Выбрать главу

Инженер слушал внимательно, соглашаясь кивал, и раз за разом подливал из фляги в стакан заводчика, потому тот быстро хмелел, но, налегая на закуску, так же быстро приходил в себя. В отличии от попутчика, инженер оставался трезв, и, когда коньяк закончился, предложил заводчику освежиться крепким чаем, за которым сам вызвался сходить. Хотя для вызова проводника в купе находился шнурок колокольчика, прикреплённого над дверью снаружи. Однако, после чая глаза заводчика наоборот стали слипаться, и вскоре Глеб Валерьянович погрузился в глубокий сон, временами коротко похрапывая.

На следующий день заводчик проснулся с головной болью и тошнотой, но списал всё это на похмелье. А размеренная поездная жизнь шла своим чередом: попутчики читали газеты, обсуждая прочитанное, рассуждали о политике, завтракали, обедали и ужинали в вокзальных ресторанах и ресторанчиках во время остановок. После приёма пищи Адам Францевич курил, стоя на перроне. Он элегантным движением доставал дорогой серебряный портсигар с одноглавым орлом на крышке и драгоценным камешком вместо орлиного глаза, а потом ловко — одним движением заправлял папиросу в мундштук, отделанный янтарём. Никто не обращал на курящего пассажира внимание — многие вокруг курили, но его взгляд всегда был направлен на толпу людей, покидающих вагоны или стремящихся к ним.
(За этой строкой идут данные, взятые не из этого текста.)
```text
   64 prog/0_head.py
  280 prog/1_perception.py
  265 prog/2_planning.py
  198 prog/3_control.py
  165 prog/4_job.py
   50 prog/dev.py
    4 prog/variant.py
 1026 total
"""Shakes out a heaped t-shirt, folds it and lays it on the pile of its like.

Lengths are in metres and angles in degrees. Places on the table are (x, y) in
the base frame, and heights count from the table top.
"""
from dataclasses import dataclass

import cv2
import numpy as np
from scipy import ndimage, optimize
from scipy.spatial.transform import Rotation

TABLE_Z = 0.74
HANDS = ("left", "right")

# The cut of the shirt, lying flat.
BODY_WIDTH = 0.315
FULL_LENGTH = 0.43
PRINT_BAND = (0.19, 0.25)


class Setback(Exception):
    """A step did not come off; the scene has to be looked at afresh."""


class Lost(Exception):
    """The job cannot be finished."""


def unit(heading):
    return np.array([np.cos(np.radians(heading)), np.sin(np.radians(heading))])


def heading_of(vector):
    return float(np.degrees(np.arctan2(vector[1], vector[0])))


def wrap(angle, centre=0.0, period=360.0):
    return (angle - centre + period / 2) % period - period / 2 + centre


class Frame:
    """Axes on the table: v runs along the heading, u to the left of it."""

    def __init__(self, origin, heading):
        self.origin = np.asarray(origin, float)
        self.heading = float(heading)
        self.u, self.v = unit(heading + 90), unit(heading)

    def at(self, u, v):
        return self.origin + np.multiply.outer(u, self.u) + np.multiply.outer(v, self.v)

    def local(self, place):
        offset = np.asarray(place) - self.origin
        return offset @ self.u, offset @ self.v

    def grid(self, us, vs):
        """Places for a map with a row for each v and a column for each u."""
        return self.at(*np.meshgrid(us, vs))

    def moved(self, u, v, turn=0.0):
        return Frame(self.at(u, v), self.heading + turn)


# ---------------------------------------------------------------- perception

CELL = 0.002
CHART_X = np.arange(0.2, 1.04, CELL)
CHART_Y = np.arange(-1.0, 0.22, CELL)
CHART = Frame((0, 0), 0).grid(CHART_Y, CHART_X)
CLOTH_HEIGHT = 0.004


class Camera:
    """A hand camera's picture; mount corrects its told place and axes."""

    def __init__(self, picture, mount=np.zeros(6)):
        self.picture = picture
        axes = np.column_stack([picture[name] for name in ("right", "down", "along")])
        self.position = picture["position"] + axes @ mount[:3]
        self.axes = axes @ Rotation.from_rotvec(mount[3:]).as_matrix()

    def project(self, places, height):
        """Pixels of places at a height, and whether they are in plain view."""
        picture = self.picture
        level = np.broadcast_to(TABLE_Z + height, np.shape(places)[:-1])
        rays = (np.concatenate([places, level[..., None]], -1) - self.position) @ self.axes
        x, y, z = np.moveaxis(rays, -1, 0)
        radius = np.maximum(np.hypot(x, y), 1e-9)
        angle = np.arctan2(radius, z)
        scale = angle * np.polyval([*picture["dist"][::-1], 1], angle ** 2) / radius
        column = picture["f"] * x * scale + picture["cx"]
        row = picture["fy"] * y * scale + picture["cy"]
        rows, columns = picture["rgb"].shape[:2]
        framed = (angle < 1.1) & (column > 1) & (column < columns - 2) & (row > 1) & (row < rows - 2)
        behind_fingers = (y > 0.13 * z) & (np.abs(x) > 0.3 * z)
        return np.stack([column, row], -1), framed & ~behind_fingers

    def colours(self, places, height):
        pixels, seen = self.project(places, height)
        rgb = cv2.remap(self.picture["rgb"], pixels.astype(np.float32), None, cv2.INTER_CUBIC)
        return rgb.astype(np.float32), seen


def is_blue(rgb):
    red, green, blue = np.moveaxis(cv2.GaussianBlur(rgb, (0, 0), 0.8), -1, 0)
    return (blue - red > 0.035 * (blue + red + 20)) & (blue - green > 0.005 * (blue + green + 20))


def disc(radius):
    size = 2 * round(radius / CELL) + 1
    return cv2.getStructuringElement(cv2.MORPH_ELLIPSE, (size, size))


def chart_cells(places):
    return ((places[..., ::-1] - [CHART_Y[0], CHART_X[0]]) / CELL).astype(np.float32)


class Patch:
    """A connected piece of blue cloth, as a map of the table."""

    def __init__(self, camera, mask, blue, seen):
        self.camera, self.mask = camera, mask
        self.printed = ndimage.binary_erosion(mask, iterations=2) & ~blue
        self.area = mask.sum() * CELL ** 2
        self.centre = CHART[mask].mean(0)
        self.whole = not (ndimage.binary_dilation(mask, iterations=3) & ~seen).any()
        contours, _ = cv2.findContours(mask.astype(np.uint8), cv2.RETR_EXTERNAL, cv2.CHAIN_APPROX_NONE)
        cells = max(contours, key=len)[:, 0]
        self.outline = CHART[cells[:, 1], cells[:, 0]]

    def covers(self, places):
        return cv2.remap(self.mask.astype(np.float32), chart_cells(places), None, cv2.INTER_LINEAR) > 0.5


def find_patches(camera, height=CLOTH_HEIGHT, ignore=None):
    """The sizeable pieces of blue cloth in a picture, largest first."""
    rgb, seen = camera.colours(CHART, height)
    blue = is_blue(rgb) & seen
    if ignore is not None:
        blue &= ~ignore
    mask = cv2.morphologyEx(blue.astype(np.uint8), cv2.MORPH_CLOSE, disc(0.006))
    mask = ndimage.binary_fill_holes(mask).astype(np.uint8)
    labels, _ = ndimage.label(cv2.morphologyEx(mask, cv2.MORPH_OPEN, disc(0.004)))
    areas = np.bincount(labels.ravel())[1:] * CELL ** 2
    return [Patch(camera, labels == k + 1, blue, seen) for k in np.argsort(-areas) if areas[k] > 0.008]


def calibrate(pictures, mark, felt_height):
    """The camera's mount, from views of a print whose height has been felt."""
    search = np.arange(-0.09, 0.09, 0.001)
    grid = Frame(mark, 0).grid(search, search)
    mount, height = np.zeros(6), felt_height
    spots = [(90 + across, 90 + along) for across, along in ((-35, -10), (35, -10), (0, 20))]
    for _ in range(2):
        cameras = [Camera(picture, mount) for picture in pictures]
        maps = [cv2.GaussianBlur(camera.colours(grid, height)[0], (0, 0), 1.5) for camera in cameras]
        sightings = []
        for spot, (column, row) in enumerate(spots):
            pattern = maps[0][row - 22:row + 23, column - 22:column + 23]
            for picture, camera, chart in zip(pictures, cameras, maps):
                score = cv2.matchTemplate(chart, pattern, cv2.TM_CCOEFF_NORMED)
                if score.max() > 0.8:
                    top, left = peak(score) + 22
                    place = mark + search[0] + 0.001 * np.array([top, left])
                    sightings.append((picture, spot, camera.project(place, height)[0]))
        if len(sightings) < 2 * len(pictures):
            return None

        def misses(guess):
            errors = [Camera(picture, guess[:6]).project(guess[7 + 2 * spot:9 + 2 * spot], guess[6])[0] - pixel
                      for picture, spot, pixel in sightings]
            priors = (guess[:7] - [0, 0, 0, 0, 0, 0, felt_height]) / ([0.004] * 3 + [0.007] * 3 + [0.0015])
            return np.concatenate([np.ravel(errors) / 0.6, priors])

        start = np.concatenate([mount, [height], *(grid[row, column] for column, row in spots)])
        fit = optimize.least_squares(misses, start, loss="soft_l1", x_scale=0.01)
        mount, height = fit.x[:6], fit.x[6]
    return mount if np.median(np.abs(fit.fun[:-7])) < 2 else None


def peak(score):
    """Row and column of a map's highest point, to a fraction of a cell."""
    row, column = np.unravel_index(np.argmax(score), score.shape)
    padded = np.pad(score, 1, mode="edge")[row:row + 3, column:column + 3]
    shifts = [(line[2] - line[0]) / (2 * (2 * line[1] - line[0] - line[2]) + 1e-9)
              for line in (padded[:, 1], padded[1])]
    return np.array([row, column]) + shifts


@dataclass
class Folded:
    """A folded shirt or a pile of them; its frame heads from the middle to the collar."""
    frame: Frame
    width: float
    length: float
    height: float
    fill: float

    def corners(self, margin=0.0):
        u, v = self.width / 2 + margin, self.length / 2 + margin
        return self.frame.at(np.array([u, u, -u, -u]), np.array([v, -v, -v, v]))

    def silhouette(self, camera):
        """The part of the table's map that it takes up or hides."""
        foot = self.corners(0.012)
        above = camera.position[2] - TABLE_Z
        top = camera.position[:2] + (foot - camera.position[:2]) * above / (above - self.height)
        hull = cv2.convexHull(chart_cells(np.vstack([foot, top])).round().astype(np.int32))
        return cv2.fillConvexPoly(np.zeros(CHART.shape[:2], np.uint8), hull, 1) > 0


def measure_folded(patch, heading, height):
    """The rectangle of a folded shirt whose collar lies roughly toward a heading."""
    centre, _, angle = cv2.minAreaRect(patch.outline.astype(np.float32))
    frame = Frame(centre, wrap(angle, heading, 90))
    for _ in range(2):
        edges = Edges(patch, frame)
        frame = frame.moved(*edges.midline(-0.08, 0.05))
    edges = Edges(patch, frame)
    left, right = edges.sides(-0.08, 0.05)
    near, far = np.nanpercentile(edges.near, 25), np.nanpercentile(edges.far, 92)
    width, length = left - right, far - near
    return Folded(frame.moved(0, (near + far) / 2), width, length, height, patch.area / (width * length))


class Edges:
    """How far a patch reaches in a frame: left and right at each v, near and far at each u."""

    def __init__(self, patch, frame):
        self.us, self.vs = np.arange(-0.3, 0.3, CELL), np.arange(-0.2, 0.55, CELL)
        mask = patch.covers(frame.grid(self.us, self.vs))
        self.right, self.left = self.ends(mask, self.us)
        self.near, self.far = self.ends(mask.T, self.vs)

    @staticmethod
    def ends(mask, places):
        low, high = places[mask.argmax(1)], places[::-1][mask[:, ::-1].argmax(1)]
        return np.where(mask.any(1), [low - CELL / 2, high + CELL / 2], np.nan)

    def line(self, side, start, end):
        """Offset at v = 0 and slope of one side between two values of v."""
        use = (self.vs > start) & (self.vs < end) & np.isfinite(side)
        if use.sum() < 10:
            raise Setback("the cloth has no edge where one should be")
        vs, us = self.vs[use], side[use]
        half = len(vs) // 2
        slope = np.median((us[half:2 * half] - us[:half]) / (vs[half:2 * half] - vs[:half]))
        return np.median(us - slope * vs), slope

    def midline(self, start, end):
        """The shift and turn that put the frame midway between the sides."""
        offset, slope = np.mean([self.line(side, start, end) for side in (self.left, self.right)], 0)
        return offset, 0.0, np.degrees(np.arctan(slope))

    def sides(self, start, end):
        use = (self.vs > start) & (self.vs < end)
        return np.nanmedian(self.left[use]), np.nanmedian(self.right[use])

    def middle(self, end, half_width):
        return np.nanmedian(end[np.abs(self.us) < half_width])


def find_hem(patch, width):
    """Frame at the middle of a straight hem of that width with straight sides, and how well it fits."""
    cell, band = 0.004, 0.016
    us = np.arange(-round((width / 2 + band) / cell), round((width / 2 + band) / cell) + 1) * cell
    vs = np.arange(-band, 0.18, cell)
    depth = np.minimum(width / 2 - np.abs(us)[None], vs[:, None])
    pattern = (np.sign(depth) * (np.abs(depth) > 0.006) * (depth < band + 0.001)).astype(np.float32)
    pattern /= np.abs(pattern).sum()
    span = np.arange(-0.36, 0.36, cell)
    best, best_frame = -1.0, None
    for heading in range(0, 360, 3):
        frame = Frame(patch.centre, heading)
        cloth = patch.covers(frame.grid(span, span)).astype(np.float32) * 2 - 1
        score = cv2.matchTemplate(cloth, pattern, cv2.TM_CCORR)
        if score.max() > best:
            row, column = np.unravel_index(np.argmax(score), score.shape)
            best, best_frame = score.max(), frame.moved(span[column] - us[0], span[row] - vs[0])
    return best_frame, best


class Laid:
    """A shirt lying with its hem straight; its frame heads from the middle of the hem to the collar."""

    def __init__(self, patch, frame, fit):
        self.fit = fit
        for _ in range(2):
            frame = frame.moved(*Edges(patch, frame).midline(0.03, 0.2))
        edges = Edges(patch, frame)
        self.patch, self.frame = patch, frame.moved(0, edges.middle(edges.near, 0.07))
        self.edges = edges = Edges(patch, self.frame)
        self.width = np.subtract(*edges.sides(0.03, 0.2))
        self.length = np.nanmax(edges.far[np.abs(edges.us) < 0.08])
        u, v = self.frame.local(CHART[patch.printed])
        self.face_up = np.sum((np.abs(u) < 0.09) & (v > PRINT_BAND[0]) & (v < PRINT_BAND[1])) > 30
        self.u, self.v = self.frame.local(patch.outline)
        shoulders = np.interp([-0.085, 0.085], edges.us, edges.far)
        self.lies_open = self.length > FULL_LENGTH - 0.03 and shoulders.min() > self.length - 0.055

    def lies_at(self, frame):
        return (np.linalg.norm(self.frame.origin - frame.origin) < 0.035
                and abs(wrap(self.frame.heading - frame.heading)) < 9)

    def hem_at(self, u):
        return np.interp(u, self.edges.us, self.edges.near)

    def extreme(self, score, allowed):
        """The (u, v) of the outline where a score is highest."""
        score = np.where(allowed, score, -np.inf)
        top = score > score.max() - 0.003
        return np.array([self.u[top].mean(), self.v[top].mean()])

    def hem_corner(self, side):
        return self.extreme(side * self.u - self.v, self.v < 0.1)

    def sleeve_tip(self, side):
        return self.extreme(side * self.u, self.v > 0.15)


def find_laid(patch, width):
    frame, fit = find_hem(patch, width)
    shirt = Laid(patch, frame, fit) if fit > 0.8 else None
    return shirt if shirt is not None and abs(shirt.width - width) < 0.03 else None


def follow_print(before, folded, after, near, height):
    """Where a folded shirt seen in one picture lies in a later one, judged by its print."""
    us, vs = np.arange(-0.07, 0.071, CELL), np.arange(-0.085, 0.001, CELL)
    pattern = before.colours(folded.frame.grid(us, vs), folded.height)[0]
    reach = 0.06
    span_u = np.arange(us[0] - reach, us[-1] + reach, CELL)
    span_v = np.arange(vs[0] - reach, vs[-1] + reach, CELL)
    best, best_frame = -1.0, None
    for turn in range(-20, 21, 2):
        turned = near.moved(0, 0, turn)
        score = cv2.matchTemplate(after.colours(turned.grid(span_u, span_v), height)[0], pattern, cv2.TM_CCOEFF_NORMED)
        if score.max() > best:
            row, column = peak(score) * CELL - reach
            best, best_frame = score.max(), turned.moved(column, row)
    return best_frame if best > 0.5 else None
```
А вот, когда к Адаму Францевичу приближался наряд дорожной полиции, дежуривший на привокзальной территории, инженер медленно и аккуратно отворачивался.

И вот наконец благообразный проводник, продвигаясь по вагону наших знакомых, объявил:

— Уважаемые дамы и господа! Через двадцать минут наш поезд «Варшава-Санкт-Петербург» пребывает на станцию Александровская. Это последняя остановка перед конечным пунктом следования — столицей Российской Империи, городом Санкт-Петербургом!

После вчерашнего позднего ужина в привокзальном ресторане, Глеб Валерьянович чувствовал себя неважно: то ли эскалоп оказался непрожаренным, то ли коньяка перепил.

— Печень расшалилась скаженная — жаловался заводчик.

И в очередной приступ дурноты Глеб Валерьянович попросил инженера сопроводить его в тамбур — подышать воздухом из дверного окна. На что Адам Францевич с радостью согласился. Они встали около правой по ходу поезда двери тамбура и Адам Францевич, открыв створку дверного окна, запустил струю свежего воздуха. От вожделения Глеб Валерьянович прикрыл глаза. Через пять минут инженер обратился к заводчику:

— Смотрите, Глеб Валерьянович, никак не могу разглядеть, что написана на стене напротив нас… Много мелких букв и знаков.

— Ну-ка, ну-ка… — ответил заводчик и сделал шаг вперёд, вытягивая шею.

Ладонь правой руки инженера мягко легла на затылок Глеба Валерьяновича. Ещё мгновение, и рука Адама Францевича резко выпрямилась — лицо заводчика впечаталось в стену тамбура, послышался неприятный хруст лицевых костей жертвы. Бесчувственное тело Глеба Валерьянович, оставляя кровавый след на стене, сползло на пол тамбура. Облик Адама Францевича неузнаваемо изменился: в глазах вспыхнула злорадная ярость, рот превратился в узкую щель, а правая бакенбарда отделилась от кожи щеки, пропала и манерность движений. Теперь лже-инженер двигался, как заправский убийца. Раз — и его левая рука выхватила платок из нагрудного кармана жертвы. Два — и кровавого следа на стене тамбура больше нет, а платок порхнул в открытое дверное окно. Три — правая рука с поездным ключом отперла дерь вагона. Четыре — Адам Францевич, подхватив тело заводчика за шиворот и поясную часть брюк, бросил его в проём двери головой вниз. Ещё четыре минуты понадобились Адаму Францевичу на проникновение в купе, сбор своего саквояжа и багажа попутчика, возвращение в тамбур к незапертой двери вагона.

На подходе к Александровской поезд сбросил ход. И Адам Францевич, уже стоявший на ступеньке вагона, спрыгнул на железнодорожную насыпь и распластался на багаже. Но эта предосторожность оказалась ненужной — во всех вагонах поезда люди были поглощены сборами багажа и дорожными хлопотами, в предвкушении скорого и счастливого конца поездки. Никто не обратил внимание на отсутствие двух пассажиров второго класса, никто не смотрел в окна — не интересовался происходящим за ними. В это время все пассажиры оказались заняты исключительно собой, а проводники — потаканием возбуждённой публике.